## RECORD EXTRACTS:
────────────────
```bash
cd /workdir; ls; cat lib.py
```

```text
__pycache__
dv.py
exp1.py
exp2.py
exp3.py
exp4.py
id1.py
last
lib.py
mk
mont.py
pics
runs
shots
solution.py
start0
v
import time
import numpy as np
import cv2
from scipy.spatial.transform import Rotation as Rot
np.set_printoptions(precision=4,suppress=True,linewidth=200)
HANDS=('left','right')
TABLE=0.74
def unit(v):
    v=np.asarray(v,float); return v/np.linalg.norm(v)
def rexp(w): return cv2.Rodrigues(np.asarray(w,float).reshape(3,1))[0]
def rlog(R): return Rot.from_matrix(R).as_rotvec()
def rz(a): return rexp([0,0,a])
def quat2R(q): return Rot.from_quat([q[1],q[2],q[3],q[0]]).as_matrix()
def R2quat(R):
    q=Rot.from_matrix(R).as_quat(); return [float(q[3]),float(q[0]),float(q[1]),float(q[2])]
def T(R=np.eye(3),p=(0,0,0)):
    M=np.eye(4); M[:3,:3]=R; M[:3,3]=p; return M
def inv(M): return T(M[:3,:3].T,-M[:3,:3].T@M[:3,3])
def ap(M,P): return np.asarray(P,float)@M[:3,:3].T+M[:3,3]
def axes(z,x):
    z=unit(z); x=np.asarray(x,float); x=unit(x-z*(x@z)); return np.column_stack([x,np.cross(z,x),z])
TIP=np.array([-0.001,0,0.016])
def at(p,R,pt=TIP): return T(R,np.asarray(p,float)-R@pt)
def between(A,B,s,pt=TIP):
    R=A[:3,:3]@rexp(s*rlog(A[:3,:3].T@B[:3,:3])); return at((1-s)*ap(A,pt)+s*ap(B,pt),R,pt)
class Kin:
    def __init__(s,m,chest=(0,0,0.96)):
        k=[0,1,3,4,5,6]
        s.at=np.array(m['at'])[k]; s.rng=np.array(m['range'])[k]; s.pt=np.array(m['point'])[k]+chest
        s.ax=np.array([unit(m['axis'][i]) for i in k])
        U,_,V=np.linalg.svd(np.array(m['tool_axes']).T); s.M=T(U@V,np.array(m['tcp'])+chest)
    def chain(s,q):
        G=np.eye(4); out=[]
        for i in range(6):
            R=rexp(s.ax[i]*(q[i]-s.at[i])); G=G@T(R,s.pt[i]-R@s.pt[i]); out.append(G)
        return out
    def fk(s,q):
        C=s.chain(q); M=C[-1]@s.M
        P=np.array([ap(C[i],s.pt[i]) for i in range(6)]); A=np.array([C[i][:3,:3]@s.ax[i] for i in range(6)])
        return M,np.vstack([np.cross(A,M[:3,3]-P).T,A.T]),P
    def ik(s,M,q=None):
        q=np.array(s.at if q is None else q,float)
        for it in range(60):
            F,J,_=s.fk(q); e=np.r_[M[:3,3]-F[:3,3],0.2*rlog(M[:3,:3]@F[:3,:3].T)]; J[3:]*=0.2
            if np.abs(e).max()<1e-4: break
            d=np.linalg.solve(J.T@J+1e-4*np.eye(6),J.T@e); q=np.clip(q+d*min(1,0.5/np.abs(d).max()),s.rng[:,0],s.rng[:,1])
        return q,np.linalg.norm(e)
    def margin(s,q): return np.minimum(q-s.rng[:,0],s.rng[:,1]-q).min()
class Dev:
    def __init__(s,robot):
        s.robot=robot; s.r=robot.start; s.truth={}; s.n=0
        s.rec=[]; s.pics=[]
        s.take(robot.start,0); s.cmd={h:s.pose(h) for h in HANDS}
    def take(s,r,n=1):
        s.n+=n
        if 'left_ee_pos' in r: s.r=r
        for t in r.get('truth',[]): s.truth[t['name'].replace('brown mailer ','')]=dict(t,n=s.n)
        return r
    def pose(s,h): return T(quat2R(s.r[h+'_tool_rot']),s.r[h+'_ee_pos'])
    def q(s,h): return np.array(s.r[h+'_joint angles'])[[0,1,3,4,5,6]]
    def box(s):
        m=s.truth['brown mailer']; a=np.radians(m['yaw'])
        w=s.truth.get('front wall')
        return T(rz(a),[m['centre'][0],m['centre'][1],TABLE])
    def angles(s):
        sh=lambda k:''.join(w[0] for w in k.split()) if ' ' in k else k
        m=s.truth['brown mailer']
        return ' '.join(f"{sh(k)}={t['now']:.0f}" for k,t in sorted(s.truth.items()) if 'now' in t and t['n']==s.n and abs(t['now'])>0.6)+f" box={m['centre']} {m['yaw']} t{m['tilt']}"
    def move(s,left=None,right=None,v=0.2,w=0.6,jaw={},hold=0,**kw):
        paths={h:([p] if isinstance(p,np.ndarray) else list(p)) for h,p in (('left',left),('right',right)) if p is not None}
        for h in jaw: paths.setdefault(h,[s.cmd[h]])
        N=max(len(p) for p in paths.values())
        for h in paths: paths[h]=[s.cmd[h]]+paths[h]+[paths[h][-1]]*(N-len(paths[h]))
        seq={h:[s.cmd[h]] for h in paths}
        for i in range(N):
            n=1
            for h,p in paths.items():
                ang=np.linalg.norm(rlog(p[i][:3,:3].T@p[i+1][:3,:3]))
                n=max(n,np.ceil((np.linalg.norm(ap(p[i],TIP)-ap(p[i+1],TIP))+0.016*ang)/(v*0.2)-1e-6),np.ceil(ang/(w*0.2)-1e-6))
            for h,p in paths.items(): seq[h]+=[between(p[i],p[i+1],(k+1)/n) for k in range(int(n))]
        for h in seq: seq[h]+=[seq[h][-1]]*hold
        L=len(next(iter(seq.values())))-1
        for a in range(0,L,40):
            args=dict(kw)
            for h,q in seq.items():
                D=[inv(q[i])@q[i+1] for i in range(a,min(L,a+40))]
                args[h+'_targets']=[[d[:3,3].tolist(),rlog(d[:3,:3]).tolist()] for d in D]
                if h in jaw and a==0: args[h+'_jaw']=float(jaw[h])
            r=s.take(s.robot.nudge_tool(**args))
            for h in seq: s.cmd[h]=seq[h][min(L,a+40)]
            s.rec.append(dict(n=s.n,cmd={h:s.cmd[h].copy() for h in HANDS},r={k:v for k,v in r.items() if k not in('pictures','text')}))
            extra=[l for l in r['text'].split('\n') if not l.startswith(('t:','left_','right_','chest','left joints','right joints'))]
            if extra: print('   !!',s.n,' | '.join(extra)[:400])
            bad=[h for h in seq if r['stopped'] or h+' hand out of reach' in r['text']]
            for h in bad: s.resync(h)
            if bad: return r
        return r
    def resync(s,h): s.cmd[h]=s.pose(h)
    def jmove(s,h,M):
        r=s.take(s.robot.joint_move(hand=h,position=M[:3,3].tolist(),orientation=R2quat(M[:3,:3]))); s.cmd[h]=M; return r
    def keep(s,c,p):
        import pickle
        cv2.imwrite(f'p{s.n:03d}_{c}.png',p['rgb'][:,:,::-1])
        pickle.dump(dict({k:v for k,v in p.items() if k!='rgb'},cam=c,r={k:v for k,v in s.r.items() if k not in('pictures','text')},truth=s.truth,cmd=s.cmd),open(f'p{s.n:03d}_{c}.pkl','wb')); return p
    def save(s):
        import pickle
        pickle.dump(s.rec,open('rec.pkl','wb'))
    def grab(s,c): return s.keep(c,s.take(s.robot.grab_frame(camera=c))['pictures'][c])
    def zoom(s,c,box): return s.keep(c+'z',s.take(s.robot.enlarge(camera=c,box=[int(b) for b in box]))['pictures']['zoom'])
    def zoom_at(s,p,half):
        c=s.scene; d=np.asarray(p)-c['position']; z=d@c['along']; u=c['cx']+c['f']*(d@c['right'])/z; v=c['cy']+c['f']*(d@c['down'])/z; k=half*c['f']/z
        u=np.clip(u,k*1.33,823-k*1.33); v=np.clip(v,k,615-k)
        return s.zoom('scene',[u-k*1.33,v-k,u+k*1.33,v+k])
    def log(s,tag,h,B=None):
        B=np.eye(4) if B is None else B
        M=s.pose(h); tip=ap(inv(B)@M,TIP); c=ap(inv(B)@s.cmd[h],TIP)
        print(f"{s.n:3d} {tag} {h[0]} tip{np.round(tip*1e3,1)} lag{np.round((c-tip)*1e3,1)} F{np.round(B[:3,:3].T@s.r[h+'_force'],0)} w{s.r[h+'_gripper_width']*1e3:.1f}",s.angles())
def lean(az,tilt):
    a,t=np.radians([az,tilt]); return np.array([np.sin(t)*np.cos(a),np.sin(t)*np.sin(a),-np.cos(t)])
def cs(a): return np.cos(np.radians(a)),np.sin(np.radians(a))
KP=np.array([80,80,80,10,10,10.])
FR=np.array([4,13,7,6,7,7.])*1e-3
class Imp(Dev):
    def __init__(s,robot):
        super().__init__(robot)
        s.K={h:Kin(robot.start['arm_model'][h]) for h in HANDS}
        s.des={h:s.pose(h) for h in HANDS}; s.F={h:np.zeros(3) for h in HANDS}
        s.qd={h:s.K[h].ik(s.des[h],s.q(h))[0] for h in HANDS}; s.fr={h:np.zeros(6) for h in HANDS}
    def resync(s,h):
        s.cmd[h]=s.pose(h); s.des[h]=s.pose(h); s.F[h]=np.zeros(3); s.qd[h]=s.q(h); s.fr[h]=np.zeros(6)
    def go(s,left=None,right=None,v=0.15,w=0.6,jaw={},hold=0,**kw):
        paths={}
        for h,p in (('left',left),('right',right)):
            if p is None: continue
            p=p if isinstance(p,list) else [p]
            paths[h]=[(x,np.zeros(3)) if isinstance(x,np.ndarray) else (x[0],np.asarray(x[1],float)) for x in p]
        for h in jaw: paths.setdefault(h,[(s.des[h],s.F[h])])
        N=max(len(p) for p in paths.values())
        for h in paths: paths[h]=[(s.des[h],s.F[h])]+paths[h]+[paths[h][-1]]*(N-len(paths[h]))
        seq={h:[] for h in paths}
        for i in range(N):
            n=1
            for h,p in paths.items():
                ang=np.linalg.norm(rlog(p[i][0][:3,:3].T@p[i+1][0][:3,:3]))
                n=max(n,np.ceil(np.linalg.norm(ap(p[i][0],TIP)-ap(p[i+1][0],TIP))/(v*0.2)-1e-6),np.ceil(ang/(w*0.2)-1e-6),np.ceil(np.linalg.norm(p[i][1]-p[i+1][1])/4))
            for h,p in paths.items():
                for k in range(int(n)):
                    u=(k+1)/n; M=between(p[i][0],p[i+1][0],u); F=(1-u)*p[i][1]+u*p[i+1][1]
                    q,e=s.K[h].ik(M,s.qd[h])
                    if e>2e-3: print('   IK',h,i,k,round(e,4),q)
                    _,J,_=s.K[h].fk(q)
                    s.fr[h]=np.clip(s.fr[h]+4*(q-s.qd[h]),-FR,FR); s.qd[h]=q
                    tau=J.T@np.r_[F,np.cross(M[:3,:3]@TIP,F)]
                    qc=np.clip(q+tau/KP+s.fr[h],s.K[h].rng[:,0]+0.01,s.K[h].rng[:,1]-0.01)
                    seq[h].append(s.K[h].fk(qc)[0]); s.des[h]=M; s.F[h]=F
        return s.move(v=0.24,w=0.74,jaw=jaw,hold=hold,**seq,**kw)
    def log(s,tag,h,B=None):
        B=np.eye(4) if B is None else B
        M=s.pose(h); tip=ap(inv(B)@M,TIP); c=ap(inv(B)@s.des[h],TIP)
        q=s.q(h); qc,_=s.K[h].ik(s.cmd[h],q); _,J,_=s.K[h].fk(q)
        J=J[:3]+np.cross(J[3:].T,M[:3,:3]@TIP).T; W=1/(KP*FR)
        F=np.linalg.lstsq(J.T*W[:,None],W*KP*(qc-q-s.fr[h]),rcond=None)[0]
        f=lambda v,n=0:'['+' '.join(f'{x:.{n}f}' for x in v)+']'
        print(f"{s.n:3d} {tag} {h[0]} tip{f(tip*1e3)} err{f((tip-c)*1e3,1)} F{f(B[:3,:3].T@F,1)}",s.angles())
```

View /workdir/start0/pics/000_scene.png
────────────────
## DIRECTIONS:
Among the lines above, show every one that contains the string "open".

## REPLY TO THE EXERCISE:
        pickle.dump(dict({k:v for k,v in p.items() if k!='rgb'},cam=c,r={k:v for k,v in s.r.items() if k not in('pictures','text')},truth=s.truth,cmd=s.cmd),open(f'p{s.n:03d}_{c}.pkl','wb')); return p
        pickle.dump(s.rec,open('rec.pkl','wb'))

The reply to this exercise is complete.